"Nicht rosig, aber keine Katastrophe"

Treichl: Konzentration auf Osteuropa

Das abgelaufene Jahr war heftig für die heimischen Geldinstitute. Die Krise hat bei Aktienkursen und Bilanzen deutliche Spuren hinterlassen und den Banken neue, strengere Kapitalvorschriften beschert. Für das Jahr 2012 ist der Chef der Erste Group, Andreas Treichl, dennoch nicht pessimistisch. Seine Hoffnungen setzt Treichl vor allem auf Zentral- und Osteuropa.

Mittagsjournal, 27.12.2011

Mit Erste-Group-Chef Andreas Treichl hat Volker Obermayr gesprochen.

"Keine Sorgen" in Zentral- und Osteuropa

Die Erste Group zähle operativ zu den stärksten Banken in Europa und sei ein einer Region tätig, die in den nächsten Jahren "positiv überraschen wird", so Treichl. In diesem Sinne mache er sich um die Banken in dieser Region keine Sorgen. Als größte Fehleinschätzung nennt der Erste-Chef die Erwerbungen in Rumänien, wo man gekauft hatte, als man noch meinte, es gehe bergauf. Das sei aber nicht der Fall. Dennoch glaubt Treichl, dass Rumänien "noch sehr viel Freude" bereiten werde. Und bezüglich Ungarn könne man nur hoffen, dass das Land wieder den Anschluss an die EU finde. Engpässe im Handel der Banken untereinander sieht Treichl nicht dramatisch: Im Grunde genommen habe sich nichts verändert, "zwischen den Banken in unserer Region läuft das sehr gut."

Eigenkapital wird aus Erträgen aufgestockt

Eine Kapitalerhöhung, um die neuen Kapitalvorschriften zu erfüllen, werde die Erste Group nicht brauchen, sagt Treichl. Den Bedarf von 743 Millionen Euro bis Juni 2012 werde man nicht nur erreichen, sondern sogar übertreffen. Der überwiegende Teil davon solle aus den Erträgen des vierten Quartals 2011 und den beiden ersten Quartalen 2012 kommen.
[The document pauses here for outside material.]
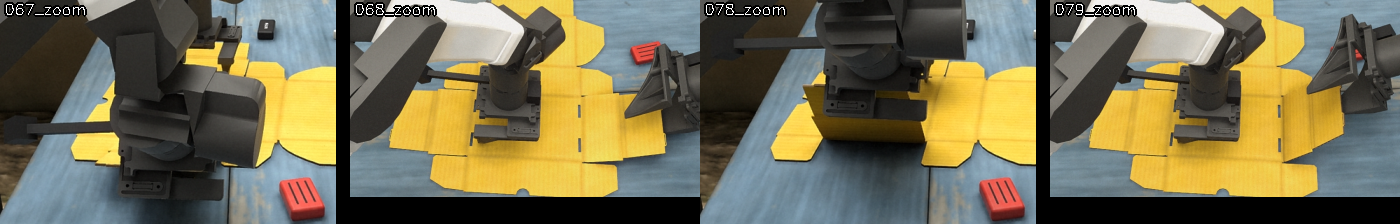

Zudem werde man die risikogewichteten Aktiva außerhalb der Region Zentral- und Osteuropa zurückfahren. "Wir wollen alle unsere Ressourcen - Kapital und Mitarbeiter - in dieser schwierigen Zeit unseren Kunden in Österreich und der Region Zentral- und Osteuropa zur Verfügung stellen." Sollte dieser Plan nicht aufgehen und die Lage es nicht zulassen, ihn umzusetzen, "dann hat Österreich und diese Region ein anderes Problem als die Erste Group", nämlich eine "ganz unfassbare Finanzkrise". Doch Treichl meint, dass die Lage 2012 zwar nicht rosig sein werde, "aber ich sehe keine Katastrophe auf uns zukommen."

Deutliche Meinungen

Erste Chef Andreas Treichl hat 2011 wohl mehr Anlass zu Schlagzeilen gegeben hat als ihm lieb war. Er hat sich weder beim Charakterisieren von Politikern zurückgehalten noch beim radikalen Wertberichtigen der Bilanz. Der Aufsichtsrat hat seinen Vertrag als Vorstandschef der Gruppe trotzdem oder gerade deswegen bis 2017 verlängert. Und Treichl will auch im Neuen Jahr mit seiner Meinung nicht hinterm Berg halten, wie er im Ö1 Interview sagt: "Wenn man schießt, muss man gefasst sein, dass zurückgeschossen wird."